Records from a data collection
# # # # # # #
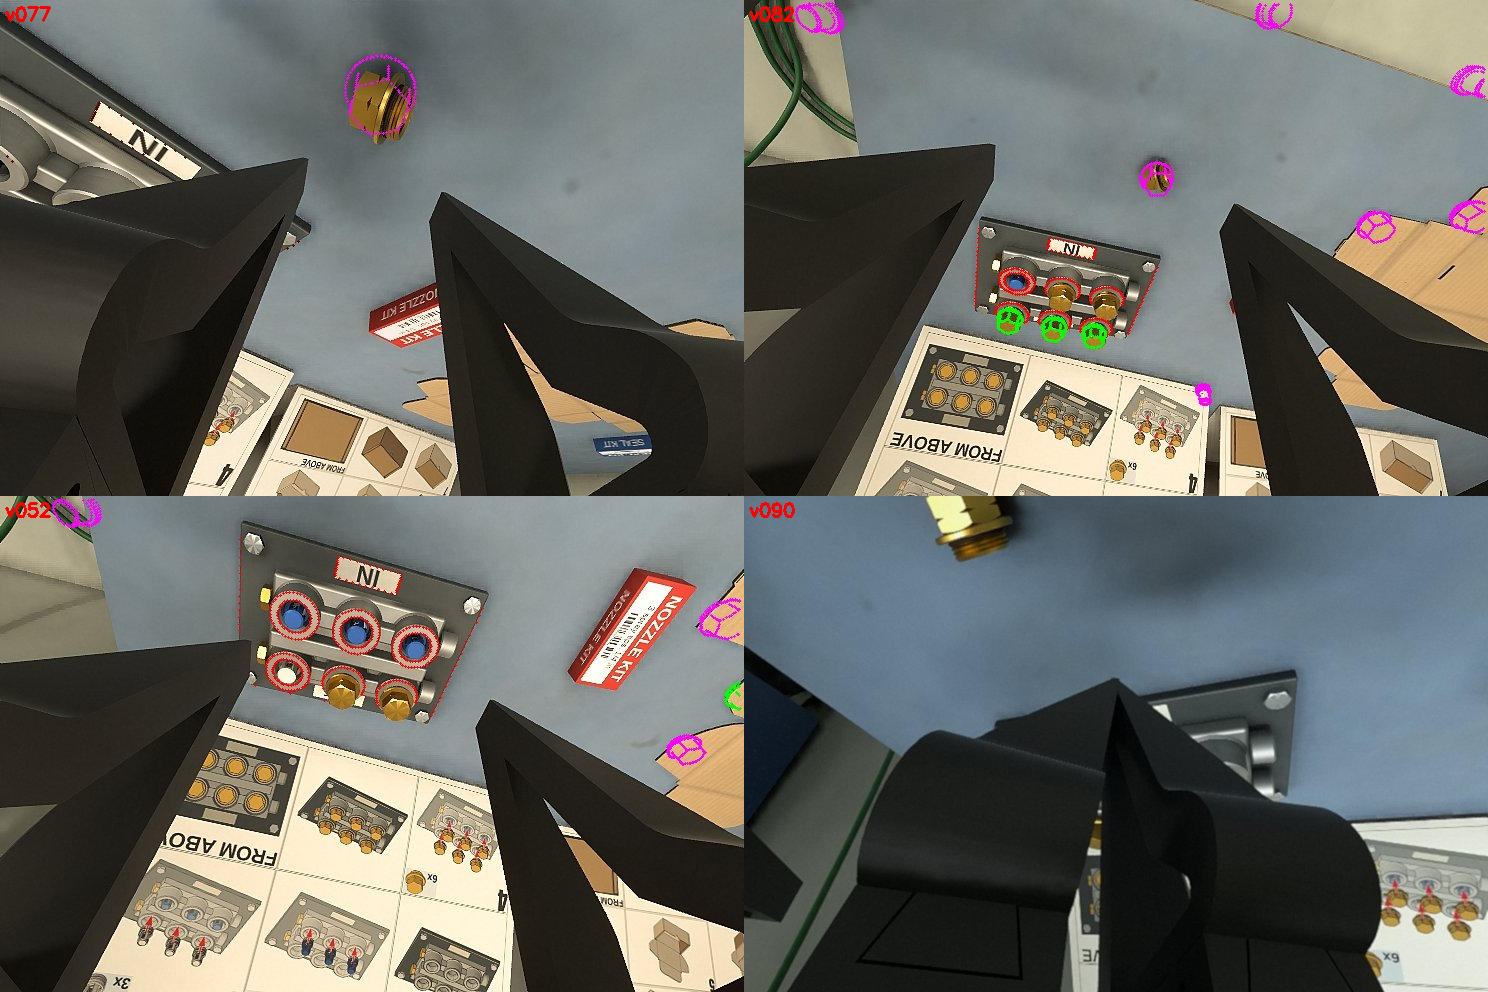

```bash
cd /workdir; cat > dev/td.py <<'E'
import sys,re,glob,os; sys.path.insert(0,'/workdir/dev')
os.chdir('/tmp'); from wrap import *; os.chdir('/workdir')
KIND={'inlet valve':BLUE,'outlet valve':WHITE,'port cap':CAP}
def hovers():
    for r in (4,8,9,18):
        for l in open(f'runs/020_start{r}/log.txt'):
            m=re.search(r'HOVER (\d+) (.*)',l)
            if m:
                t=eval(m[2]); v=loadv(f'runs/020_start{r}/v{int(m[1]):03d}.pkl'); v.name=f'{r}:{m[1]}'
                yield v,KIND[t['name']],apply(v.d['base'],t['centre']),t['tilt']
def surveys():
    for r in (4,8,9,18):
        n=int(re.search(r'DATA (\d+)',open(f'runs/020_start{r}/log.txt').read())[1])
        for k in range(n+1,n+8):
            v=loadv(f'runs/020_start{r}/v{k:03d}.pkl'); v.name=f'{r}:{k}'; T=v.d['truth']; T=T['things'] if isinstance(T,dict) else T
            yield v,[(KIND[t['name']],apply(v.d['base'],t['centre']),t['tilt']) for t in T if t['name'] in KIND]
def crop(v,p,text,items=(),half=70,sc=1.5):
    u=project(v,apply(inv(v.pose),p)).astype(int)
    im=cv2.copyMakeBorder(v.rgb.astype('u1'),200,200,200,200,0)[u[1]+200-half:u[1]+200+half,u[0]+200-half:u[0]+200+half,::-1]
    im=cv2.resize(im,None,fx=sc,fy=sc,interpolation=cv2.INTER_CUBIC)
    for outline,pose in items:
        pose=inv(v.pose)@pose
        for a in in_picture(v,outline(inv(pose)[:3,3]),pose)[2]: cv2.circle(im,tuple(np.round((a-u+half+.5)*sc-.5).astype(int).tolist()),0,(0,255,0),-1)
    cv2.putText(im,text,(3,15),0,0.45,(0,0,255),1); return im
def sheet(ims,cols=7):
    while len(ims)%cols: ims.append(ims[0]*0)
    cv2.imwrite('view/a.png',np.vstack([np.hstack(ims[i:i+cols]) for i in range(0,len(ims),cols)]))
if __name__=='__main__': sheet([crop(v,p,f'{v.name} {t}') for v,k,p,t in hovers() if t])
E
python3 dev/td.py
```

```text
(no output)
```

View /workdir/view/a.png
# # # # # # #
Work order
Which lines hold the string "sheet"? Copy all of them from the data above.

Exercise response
def sheet(ims,cols=7):
if __name__=='__main__': sheet([crop(v,p,f'{v.name} {t}') for v,k,p,t in hovers() if t])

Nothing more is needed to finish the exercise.